All technology comes with negative environmental effects, good placement of windfarms goes a long way to alleviate bird deaths, and the overall goal of the farms is to help mitigate CO2 emissions, which has the potential to kill billions of birds and is currently contributing to bird extinction worldwide.
WWF - Climate change impacts on bird species
The original post in this thread is disingenuous, at best.
Right. Wind farms have an exemption.
Wind power takes precedence over protecting endangered cranes - Houston Chronicle
Because overall, wind energy will save more birds than they harm.
It's not rocket science.
A self-professed NIMBY can say this? :lamo :lamo :lamoRight, real environmentalist that actually care about the environment are against industrial level wind and solar, only the warmer freaks say f*** the environment we have to save the planet. Make sense of that one.:lol:
It's not just CO2 emissions, it's all the other crap that goes with it!Plate glass windows kill a billion birds a year, some of them endangered.
Glass blamed for billion bird deaths a year - US news - Environment | NBC News
Do we ban plate glass and take down skyscrapers?
All technology comes with negative environmental effects, good placement of windfarms goes a long way to alleviate bird deaths, and the overall goal of the farms is to help mitigate CO2 emissions, which has the potential to kill billions of birds and is currently contributing to bird extinction worldwide.
WWF - Climate change impacts on bird species
The original post in this thread is disingenuous, at best.
Yeah - it's OK that 200+/year are killed but not OK for 20 over several years! :lamoThe OP is making a point you are trying desperately to ignore. Obviously you did not read or did not comprehend it so I will high lite the basic premise for you. see if you can find the double standard here. :lol:
Killing these iconic birds is not just an irreplaceable loss for a vulnerable species. It's also a federal crime, a charge that the Obama administration has used to prosecute oil companies when birds drown in their waste pits, and power companies when birds are electrocuted by their power lines.
But the administration has never fined or prosecuted a wind-energy company, even those that flout the law repeatedly. Instead, the government is shielding the industry from liability and helping keep the scope of the deaths secret.
The article might. But I was using it as a reference source that there is an exemption for wind power specifically.
It's not like the government is looking tge other way, as its been sort of implied.
It's a cost-benefit decision to exempt windmills.
The cost benefit is based on the AGW theory not on any fact and I have not seen any stats on how many Golden eagles will die due to AGW if it actually existed.

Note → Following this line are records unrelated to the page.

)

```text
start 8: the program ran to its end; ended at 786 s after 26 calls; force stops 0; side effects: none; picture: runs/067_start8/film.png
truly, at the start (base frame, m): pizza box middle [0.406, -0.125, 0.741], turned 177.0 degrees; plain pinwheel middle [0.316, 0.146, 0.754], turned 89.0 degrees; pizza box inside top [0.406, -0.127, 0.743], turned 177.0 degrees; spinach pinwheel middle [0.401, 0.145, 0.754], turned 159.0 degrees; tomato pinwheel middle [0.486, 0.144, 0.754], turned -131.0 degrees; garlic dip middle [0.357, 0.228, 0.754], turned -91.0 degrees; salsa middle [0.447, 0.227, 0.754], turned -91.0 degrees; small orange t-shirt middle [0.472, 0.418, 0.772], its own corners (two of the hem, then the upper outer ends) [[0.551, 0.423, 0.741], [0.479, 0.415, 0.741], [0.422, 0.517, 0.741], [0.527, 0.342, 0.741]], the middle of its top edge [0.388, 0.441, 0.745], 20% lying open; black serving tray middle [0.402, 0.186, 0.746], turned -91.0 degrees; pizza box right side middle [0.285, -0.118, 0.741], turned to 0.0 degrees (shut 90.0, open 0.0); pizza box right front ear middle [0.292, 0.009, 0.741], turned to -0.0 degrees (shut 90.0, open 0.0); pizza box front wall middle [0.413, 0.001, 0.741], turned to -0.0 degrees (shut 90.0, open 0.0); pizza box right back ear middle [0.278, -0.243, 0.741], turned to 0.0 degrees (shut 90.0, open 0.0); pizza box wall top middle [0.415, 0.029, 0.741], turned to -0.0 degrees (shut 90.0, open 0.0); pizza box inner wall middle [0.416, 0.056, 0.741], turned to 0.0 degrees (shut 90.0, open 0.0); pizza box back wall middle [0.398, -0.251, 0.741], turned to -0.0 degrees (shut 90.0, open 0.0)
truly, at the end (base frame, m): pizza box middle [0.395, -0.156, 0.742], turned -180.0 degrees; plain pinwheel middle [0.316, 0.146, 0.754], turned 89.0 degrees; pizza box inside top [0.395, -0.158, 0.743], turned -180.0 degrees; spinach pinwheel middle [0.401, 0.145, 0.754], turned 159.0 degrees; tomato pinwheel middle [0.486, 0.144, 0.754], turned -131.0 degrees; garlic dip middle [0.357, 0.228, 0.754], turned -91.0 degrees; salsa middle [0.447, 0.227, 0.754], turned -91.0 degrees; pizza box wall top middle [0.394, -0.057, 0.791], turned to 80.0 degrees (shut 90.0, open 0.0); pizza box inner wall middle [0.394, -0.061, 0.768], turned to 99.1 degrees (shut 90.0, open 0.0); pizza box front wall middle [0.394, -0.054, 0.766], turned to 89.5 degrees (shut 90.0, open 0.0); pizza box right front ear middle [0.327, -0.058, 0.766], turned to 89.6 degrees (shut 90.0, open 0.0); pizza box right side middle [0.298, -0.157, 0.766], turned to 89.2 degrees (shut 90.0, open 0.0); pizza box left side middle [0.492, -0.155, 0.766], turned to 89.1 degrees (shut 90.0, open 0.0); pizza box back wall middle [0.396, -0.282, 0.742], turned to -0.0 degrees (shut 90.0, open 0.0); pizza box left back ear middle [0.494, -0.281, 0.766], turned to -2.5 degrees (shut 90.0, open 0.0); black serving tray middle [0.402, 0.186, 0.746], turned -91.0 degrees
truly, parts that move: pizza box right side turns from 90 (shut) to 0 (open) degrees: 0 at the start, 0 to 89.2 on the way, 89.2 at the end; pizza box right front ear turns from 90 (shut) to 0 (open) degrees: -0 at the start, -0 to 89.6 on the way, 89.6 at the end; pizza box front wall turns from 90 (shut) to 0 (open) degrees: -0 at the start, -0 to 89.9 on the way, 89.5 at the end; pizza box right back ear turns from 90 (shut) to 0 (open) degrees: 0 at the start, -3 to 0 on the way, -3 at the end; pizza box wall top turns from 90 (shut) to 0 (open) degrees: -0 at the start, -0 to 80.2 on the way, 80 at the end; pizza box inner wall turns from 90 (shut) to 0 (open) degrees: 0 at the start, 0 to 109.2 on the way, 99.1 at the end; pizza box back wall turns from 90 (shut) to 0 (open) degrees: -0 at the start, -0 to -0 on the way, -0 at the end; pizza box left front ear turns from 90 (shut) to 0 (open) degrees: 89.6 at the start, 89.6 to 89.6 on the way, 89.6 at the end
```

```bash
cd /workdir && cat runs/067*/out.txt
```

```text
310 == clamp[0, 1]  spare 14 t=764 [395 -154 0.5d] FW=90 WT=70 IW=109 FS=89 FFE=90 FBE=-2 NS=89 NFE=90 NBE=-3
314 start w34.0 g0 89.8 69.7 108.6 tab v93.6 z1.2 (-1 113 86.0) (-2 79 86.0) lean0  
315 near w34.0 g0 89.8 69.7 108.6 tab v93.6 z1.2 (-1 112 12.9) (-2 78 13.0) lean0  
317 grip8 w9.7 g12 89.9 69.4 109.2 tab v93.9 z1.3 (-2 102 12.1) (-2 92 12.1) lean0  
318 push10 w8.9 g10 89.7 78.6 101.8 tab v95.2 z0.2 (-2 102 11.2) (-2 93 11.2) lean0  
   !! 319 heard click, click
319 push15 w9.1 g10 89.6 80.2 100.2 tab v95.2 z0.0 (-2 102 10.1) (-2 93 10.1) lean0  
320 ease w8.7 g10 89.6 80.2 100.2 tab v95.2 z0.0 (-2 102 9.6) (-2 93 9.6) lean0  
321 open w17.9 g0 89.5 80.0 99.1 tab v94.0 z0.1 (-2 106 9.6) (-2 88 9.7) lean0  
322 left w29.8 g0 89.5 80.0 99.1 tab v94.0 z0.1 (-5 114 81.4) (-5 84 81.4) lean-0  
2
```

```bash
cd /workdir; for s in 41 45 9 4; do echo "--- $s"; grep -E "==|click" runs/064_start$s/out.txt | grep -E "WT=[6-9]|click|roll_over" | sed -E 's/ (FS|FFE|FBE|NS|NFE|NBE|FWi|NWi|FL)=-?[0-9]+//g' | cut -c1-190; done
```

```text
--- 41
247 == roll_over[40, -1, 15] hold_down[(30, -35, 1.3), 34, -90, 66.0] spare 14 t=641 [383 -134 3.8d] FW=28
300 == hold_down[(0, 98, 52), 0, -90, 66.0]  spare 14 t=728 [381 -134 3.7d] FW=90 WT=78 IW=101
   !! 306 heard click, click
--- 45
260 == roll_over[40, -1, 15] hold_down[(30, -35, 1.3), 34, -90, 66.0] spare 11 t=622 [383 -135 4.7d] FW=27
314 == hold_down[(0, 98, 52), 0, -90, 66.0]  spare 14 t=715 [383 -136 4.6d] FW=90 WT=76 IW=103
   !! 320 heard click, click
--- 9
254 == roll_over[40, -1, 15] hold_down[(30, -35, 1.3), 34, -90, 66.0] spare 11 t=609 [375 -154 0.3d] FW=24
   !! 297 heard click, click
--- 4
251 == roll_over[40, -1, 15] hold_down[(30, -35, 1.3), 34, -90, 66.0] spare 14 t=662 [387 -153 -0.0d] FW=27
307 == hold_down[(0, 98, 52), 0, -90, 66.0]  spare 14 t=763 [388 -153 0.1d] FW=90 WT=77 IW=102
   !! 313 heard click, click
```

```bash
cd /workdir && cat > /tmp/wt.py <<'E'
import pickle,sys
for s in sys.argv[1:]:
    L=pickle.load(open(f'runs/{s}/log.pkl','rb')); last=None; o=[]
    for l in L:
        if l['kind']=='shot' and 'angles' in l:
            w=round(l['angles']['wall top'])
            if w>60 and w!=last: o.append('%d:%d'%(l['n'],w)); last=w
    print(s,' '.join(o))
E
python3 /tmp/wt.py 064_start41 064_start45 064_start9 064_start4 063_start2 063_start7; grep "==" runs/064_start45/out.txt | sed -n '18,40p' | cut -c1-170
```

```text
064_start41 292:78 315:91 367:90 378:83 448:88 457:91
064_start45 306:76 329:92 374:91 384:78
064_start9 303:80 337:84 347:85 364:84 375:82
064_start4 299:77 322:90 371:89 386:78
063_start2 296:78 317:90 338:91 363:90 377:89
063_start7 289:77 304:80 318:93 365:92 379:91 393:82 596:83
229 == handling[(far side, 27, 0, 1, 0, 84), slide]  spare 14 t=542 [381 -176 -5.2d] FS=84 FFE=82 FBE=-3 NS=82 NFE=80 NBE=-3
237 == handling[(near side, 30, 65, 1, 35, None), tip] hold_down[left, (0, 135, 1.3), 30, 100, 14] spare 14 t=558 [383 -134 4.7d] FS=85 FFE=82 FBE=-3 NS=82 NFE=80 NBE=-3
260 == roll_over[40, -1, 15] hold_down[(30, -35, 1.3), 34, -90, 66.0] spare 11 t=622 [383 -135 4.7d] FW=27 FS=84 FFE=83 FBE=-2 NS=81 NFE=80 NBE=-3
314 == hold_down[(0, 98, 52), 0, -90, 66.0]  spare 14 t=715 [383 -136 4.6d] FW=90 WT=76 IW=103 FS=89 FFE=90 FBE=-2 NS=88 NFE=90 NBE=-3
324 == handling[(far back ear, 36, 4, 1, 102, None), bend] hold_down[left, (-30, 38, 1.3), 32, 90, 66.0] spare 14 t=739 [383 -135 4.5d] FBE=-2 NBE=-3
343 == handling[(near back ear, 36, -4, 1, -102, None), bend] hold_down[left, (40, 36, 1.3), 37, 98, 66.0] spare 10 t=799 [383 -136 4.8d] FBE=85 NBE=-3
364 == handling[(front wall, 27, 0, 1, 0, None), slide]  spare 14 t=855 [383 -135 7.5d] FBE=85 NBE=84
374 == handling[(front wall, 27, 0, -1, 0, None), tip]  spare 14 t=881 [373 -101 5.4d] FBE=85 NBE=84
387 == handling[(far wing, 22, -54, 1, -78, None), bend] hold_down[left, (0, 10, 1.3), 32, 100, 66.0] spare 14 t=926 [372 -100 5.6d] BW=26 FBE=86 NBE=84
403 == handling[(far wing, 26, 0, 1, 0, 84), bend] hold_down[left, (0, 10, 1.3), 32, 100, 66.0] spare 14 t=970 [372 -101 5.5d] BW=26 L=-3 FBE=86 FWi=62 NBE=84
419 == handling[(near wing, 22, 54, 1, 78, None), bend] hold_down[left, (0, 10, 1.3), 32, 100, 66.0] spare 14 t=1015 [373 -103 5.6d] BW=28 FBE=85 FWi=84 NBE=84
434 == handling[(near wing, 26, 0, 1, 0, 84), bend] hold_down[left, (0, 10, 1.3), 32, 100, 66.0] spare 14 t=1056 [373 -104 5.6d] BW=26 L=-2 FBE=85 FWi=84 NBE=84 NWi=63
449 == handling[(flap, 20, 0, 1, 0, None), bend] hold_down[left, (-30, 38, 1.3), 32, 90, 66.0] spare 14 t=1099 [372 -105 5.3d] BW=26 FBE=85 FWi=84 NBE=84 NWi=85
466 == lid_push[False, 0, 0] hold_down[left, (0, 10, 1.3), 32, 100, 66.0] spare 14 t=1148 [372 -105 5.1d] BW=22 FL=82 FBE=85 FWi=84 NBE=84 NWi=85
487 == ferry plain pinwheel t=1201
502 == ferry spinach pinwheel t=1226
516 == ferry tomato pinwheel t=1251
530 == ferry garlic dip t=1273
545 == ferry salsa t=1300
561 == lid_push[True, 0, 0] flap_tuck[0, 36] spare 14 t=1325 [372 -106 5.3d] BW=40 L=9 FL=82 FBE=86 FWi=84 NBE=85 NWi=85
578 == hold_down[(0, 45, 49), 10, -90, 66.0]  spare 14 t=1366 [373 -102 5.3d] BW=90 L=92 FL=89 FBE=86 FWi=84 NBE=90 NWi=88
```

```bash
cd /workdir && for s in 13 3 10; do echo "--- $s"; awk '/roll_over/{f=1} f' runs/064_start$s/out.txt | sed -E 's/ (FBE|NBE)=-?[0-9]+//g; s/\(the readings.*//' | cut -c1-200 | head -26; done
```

What is going on here is industry obama favors gets a pass on killing endangered species while industry he doesn't like gets hammered. It is all politics.
You haven't seen any stats on Gloden Eagles and AGW. Well, the EPA is probably not as lazy as you and has seen the studies. And they don't pretend that science can be ignored because its convenient, like some.
The concept of AGW is not the only reason to encourage alternative energy. Renewability, less emissions of other types vs fossil fuels, and diversification are three additional excellent reasons to encourage the development.
I can do your homework.
http://web4.audubon.org/globalwarming/files/GW and birds 041707.pdf
Again, its not about some Golden Eagles. It's about endangered wildlife as a whole. And wind is better than fossil.
Golden Eagles, as far as I know, are not Endangered Species anyway...and are pretty common in the western US. I've seen tons of them myself.